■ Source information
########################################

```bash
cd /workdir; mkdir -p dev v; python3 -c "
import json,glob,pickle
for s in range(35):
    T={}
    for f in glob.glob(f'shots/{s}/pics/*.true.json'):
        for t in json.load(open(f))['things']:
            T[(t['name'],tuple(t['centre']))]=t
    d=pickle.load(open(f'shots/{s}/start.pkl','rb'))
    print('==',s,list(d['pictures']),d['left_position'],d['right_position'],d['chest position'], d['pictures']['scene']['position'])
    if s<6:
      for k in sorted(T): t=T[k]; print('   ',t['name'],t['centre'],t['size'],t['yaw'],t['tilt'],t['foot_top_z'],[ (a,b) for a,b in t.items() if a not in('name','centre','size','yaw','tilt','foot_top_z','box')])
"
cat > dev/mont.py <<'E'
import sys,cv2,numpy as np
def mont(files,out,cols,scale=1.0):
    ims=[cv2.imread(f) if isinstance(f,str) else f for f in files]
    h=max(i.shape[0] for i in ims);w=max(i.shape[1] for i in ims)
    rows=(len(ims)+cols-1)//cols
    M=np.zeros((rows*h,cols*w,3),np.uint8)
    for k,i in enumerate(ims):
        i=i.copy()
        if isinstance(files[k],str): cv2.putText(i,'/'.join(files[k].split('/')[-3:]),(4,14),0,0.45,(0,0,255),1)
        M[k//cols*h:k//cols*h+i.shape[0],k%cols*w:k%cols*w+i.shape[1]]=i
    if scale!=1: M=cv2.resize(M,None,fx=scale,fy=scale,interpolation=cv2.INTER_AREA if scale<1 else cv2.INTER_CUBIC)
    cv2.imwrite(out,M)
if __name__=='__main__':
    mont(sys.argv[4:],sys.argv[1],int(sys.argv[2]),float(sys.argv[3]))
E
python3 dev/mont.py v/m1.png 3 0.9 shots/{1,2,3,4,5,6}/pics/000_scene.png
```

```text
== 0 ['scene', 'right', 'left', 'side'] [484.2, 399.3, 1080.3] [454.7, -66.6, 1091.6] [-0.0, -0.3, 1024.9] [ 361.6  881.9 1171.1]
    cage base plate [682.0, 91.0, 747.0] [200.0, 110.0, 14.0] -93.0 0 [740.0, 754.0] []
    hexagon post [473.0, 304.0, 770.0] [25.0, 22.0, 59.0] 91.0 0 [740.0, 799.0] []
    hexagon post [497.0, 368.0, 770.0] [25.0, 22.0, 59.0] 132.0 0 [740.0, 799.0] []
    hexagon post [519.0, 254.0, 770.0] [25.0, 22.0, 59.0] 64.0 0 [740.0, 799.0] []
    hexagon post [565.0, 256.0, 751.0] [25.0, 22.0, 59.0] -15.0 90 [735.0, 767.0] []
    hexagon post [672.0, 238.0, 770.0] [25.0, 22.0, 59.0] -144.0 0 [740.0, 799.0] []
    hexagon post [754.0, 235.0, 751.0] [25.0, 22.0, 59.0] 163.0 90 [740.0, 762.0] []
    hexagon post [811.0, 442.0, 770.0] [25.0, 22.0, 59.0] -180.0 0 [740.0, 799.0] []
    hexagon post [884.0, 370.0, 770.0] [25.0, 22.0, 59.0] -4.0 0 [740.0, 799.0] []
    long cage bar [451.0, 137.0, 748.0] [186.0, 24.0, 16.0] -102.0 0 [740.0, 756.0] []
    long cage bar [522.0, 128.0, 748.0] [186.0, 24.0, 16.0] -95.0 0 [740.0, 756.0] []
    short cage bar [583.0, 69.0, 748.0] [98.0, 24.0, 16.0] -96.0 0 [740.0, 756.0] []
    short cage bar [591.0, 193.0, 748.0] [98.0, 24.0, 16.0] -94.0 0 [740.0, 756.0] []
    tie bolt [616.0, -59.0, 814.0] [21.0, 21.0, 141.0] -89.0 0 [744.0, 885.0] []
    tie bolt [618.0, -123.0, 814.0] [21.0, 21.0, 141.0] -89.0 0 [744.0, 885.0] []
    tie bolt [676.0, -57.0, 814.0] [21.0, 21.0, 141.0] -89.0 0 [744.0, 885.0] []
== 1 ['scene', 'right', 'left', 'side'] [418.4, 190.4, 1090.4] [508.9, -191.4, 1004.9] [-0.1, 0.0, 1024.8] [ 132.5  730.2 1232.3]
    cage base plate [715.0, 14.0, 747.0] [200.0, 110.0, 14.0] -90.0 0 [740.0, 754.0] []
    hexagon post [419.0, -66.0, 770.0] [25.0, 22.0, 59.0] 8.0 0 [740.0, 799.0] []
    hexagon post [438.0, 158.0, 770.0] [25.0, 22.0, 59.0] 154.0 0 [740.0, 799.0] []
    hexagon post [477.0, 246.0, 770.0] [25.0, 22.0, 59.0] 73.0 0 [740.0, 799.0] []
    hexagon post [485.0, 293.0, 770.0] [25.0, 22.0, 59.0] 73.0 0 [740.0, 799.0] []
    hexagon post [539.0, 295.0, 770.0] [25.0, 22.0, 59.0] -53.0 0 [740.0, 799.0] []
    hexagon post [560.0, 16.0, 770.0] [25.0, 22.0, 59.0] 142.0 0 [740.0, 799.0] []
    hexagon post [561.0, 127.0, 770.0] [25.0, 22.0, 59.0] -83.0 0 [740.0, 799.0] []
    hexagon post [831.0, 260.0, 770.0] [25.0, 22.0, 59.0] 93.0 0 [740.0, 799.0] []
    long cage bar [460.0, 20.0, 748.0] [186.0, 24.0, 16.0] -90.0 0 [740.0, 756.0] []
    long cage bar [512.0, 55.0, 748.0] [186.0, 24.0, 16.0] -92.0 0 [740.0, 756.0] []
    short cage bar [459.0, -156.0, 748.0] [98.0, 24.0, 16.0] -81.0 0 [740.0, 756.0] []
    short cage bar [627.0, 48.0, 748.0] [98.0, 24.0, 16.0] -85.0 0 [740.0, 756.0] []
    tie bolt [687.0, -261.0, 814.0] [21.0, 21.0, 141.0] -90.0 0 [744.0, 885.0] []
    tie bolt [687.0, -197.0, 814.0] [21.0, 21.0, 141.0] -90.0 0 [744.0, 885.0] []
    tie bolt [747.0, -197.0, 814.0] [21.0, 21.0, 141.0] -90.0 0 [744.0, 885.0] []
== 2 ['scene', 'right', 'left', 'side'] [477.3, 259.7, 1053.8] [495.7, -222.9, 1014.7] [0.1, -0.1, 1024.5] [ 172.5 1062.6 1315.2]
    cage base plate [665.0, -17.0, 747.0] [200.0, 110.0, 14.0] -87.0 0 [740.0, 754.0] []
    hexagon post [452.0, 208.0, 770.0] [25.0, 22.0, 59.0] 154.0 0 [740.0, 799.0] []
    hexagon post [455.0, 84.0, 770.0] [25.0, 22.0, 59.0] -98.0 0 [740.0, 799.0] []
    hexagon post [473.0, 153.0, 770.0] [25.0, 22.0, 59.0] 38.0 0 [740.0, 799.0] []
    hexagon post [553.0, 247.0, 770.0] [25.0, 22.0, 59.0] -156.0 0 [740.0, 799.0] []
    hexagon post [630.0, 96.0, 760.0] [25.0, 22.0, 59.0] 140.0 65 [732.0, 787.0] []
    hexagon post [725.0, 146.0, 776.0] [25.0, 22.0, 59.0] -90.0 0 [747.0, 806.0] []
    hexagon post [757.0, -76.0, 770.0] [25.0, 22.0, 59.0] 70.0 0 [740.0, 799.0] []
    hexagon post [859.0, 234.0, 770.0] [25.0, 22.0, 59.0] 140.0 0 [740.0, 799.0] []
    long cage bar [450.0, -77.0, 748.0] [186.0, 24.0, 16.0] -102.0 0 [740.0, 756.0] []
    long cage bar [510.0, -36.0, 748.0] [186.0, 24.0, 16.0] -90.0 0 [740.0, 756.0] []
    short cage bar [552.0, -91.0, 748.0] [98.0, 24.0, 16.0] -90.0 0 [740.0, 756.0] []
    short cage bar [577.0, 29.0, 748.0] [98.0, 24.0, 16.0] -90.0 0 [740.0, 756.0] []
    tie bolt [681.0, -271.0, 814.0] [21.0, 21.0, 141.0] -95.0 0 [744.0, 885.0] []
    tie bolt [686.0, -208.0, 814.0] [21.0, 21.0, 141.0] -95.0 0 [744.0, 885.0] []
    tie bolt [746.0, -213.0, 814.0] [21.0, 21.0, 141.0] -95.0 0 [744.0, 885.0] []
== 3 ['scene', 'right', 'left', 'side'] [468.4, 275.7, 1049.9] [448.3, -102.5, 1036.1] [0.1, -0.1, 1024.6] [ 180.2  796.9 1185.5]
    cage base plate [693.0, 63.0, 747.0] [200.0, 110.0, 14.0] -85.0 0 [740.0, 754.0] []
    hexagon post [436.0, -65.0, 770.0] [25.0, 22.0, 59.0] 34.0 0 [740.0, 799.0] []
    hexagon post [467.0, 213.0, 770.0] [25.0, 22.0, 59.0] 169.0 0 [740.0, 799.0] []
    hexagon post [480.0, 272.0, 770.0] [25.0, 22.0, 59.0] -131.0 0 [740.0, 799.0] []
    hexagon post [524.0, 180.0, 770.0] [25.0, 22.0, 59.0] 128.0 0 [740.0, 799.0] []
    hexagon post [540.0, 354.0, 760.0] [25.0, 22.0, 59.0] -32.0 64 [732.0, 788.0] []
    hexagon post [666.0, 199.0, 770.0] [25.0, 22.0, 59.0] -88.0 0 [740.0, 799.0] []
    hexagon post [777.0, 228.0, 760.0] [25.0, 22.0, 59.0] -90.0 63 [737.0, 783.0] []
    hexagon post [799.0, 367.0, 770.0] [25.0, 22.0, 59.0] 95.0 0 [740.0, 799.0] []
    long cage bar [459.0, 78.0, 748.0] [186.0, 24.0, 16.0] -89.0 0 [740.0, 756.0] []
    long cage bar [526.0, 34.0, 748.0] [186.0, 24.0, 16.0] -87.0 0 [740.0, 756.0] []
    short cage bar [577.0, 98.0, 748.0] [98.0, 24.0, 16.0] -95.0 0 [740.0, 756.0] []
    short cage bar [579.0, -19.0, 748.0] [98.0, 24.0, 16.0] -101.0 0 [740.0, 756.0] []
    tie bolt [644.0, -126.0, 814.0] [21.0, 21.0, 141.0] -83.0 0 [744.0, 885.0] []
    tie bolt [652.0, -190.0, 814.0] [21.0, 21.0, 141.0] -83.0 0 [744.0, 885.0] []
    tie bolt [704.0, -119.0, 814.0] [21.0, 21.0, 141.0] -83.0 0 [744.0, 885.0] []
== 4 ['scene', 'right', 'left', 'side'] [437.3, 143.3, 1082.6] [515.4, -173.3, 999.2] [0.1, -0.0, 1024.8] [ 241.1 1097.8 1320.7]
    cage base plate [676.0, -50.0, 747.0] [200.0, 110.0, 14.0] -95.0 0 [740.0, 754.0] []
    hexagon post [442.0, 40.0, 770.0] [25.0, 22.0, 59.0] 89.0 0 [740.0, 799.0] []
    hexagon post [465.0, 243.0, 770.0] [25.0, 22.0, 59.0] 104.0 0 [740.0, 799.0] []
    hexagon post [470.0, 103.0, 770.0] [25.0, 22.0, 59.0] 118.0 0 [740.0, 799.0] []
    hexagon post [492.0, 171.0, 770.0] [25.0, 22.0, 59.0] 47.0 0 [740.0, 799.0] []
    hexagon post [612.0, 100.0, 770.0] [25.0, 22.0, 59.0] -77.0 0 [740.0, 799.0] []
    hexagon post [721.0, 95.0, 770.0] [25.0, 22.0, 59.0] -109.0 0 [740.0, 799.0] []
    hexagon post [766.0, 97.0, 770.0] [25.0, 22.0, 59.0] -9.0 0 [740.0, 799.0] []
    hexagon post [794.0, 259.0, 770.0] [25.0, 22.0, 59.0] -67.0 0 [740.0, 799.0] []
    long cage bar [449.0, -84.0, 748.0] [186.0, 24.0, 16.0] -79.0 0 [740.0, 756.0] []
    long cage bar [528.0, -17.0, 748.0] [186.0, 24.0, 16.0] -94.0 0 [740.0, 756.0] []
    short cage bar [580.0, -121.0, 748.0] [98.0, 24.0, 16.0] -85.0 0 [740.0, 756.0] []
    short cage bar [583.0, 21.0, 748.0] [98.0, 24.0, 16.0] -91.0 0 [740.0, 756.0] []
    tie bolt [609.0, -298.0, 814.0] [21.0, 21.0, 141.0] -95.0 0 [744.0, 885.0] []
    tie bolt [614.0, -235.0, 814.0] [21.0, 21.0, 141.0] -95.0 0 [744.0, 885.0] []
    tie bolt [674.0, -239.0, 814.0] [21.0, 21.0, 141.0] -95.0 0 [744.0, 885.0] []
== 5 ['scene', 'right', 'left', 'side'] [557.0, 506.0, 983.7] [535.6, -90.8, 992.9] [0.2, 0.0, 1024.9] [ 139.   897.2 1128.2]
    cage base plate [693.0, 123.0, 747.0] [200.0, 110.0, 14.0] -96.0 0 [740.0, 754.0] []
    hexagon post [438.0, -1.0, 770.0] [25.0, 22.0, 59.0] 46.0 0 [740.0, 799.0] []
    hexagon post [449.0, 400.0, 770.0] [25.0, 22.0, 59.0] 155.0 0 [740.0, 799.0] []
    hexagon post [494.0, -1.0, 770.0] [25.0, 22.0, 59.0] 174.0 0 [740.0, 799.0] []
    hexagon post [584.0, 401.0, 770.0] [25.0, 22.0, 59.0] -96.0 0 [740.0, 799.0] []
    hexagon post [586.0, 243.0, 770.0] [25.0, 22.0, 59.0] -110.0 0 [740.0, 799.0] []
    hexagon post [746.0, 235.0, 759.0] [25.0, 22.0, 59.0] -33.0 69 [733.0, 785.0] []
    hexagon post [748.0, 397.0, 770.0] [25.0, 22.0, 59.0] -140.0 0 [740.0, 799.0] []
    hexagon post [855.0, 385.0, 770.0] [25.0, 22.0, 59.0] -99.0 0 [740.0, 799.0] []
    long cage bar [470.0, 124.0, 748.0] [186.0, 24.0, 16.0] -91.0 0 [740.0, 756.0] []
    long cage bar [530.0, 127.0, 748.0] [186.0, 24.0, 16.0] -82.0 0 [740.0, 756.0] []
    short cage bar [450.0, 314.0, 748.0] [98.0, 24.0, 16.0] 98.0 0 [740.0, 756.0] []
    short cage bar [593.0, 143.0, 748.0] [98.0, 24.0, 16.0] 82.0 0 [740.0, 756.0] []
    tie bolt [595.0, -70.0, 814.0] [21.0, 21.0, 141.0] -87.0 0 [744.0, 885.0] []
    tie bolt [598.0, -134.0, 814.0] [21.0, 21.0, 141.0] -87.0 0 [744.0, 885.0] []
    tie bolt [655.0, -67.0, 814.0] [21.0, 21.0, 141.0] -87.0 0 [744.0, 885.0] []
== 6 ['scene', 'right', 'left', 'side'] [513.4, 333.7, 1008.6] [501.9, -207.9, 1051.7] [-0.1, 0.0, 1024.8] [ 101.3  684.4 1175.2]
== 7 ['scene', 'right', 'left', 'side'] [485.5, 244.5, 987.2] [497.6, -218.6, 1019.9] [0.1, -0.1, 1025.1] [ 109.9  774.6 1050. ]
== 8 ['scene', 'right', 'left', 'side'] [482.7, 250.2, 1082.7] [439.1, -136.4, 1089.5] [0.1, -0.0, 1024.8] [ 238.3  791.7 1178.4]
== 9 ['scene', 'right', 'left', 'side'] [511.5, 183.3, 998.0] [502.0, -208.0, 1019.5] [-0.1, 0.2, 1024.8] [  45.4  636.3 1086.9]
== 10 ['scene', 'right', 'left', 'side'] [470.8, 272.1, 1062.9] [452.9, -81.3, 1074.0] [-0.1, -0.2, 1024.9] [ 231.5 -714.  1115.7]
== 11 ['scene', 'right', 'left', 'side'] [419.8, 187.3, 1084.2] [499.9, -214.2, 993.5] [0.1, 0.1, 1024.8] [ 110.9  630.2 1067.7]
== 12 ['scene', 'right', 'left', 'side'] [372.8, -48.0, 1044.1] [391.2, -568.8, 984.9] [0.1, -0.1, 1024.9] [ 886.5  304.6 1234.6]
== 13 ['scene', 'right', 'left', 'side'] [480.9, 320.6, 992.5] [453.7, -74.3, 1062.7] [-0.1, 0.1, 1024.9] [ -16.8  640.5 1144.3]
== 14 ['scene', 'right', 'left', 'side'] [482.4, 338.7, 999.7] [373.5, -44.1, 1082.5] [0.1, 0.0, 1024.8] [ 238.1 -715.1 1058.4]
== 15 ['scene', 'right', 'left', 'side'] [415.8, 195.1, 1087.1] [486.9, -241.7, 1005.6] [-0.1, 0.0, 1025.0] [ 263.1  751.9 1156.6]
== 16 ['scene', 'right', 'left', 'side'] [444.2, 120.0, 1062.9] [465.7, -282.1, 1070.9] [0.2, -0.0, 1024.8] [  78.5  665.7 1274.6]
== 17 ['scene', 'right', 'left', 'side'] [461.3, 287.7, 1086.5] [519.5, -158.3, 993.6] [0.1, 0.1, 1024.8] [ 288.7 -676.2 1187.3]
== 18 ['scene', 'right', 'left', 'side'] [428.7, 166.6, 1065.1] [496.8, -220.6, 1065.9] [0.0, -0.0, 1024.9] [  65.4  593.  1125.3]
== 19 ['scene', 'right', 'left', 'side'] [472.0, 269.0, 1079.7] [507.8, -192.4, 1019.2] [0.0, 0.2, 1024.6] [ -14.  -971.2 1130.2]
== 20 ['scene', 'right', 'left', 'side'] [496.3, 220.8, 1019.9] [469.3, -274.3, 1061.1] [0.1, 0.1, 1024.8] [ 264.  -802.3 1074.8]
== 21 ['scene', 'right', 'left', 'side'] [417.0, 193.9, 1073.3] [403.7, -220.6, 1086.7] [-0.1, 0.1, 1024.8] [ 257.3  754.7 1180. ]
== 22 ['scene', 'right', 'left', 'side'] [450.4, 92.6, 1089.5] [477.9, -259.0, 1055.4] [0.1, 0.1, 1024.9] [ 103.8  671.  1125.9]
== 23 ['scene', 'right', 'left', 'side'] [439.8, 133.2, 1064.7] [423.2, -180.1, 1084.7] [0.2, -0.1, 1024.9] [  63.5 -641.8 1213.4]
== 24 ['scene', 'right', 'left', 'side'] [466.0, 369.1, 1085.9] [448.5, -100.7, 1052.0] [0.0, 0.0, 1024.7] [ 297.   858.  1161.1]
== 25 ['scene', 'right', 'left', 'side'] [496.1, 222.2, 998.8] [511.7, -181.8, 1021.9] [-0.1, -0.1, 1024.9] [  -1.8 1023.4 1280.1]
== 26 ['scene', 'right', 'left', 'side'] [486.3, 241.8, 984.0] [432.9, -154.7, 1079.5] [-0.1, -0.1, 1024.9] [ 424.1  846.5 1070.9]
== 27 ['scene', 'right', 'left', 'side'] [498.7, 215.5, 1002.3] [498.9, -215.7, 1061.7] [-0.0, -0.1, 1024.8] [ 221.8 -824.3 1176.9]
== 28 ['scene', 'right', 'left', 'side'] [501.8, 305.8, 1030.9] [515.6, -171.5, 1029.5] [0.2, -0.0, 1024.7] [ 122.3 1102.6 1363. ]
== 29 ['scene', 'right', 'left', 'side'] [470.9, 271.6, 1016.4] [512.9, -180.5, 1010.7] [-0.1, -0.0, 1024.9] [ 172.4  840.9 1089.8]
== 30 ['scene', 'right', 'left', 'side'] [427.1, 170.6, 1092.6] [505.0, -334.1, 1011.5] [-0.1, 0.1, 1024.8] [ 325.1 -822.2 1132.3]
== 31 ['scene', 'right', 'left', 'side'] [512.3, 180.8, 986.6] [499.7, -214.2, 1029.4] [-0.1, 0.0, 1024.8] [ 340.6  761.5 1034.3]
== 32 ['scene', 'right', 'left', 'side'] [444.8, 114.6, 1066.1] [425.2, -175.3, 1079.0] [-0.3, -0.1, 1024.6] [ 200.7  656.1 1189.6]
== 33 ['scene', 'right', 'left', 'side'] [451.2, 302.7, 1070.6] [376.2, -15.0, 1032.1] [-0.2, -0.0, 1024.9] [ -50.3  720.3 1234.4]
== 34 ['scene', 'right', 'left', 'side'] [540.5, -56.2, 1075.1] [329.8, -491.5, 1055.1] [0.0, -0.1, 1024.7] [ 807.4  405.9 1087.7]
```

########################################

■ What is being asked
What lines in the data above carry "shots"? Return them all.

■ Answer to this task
    for f in glob.glob(f'shots/{s}/pics/*.true.json'):
    d=pickle.load(open(f'shots/{s}/start.pkl','rb'))
python3 dev/mont.py v/m1.png 3 0.9 shots/{1,2,3,4,5,6}/pics/000_scene.png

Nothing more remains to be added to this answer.